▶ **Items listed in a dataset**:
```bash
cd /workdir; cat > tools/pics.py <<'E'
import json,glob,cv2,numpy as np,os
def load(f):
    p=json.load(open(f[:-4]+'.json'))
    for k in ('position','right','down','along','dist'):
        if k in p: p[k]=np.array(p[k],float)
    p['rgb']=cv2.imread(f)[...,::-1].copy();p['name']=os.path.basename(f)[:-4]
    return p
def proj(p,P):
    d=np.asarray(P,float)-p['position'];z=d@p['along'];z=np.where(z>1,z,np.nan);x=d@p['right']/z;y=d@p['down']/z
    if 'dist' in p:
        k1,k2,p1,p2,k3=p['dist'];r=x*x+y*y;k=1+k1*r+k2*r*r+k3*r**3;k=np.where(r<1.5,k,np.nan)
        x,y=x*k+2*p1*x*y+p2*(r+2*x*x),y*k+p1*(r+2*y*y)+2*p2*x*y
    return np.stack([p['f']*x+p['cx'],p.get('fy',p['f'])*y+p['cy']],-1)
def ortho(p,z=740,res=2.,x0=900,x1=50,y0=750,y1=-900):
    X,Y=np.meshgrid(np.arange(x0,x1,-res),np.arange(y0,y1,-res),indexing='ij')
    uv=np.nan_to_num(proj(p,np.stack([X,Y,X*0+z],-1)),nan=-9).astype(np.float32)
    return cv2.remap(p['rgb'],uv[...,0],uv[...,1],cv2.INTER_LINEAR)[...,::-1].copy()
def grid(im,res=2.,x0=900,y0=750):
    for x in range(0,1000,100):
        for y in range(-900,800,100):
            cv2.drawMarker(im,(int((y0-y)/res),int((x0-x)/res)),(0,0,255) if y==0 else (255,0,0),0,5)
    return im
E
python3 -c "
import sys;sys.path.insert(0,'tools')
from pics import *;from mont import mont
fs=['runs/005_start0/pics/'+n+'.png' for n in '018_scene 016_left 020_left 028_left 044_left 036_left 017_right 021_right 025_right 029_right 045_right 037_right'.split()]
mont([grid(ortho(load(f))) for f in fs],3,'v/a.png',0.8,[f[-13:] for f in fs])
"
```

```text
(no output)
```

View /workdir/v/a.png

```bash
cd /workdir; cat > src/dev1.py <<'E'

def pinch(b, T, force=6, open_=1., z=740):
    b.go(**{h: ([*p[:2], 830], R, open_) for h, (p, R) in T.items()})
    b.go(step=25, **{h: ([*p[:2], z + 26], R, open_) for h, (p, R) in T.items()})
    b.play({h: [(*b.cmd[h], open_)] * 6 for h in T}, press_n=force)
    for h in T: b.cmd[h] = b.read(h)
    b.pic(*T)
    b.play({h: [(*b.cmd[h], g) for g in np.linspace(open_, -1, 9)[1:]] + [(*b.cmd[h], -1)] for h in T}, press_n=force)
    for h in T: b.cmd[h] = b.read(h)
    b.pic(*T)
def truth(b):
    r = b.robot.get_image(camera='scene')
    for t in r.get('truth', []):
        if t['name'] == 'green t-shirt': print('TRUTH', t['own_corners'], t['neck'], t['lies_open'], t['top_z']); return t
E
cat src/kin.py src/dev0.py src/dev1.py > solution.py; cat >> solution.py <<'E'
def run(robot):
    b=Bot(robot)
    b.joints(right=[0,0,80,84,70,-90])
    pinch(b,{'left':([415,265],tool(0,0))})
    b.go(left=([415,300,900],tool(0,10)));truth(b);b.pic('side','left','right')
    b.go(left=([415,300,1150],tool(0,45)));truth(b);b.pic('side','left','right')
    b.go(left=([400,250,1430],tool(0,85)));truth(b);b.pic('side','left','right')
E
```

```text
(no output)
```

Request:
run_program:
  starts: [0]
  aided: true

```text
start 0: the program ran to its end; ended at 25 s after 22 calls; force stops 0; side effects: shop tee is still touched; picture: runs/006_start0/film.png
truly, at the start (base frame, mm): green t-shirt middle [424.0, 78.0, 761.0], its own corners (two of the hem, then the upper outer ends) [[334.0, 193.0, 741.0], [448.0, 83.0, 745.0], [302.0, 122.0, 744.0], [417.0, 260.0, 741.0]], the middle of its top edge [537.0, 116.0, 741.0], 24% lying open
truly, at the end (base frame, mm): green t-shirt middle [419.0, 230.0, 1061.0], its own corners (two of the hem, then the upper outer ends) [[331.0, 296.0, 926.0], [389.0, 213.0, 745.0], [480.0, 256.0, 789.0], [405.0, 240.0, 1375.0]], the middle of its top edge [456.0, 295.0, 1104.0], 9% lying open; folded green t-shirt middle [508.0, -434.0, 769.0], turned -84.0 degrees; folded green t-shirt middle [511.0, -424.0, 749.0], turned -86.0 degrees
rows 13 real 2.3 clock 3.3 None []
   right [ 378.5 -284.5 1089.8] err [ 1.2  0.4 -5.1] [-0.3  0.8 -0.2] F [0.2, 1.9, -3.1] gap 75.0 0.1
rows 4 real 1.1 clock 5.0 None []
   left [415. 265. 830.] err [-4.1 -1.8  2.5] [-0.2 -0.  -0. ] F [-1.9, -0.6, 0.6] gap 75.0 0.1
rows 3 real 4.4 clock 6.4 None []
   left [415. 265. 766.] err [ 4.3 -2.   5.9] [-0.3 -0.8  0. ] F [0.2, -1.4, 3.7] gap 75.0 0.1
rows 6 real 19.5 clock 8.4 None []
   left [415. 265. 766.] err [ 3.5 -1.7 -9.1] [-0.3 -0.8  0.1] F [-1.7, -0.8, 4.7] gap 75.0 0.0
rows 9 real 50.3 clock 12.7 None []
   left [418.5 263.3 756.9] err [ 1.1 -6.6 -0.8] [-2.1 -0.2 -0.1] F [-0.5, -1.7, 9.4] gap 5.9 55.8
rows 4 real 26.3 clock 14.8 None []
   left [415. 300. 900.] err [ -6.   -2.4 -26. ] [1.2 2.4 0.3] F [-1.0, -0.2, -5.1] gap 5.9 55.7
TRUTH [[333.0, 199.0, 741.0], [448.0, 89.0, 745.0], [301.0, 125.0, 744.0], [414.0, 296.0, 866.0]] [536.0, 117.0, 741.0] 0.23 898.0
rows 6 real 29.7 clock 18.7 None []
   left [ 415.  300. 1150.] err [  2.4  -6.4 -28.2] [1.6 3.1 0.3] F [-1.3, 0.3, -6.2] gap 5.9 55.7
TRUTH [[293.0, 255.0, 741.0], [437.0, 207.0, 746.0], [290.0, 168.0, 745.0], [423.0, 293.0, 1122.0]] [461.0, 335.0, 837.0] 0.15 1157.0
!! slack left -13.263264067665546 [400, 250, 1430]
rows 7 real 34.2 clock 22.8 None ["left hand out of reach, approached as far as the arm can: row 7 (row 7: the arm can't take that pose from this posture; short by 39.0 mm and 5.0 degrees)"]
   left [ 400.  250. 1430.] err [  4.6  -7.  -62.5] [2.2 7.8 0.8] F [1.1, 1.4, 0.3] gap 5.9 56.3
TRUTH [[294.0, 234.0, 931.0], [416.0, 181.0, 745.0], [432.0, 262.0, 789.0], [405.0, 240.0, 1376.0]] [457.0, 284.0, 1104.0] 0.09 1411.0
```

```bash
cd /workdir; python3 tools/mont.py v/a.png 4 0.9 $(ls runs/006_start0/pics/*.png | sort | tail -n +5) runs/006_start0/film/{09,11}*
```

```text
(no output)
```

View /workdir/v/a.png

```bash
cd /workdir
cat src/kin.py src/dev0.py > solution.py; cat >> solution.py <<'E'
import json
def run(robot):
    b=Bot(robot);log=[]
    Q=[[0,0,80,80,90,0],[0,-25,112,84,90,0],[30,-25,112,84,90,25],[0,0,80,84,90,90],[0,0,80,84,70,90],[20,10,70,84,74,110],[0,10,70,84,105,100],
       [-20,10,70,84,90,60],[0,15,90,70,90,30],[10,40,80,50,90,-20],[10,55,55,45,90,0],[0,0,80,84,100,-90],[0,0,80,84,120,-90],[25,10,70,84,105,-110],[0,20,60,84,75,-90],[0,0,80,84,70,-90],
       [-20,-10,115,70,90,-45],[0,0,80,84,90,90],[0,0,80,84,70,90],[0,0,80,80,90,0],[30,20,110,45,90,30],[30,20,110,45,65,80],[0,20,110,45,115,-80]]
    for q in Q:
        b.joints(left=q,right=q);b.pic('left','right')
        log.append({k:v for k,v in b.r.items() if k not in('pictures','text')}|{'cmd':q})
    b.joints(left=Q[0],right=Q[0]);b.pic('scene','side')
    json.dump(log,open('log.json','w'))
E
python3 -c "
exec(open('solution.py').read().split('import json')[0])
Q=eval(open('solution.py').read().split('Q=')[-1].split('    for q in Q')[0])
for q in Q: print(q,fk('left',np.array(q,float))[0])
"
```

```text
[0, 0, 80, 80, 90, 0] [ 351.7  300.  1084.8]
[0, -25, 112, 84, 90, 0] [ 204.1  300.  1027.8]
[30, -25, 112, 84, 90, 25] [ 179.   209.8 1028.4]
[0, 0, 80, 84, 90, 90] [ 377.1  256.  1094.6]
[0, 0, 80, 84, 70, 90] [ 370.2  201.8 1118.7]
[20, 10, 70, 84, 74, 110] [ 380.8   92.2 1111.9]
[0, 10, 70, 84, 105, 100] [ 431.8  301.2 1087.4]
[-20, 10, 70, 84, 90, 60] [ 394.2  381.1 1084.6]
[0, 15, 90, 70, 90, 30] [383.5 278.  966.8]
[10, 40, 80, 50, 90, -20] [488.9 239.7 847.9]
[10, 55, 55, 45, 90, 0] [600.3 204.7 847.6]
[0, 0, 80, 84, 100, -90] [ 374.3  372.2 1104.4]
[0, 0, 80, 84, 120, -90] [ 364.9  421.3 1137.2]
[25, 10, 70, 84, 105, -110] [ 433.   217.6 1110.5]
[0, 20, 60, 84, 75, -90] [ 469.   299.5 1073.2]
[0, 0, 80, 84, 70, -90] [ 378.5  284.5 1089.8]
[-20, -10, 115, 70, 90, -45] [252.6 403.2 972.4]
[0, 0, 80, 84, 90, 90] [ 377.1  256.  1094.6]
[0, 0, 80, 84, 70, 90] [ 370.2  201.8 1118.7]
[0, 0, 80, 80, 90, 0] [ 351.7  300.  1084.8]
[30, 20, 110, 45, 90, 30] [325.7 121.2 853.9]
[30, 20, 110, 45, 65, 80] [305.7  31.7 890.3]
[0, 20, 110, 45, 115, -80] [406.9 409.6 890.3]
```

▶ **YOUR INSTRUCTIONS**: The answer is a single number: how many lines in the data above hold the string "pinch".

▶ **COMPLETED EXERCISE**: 2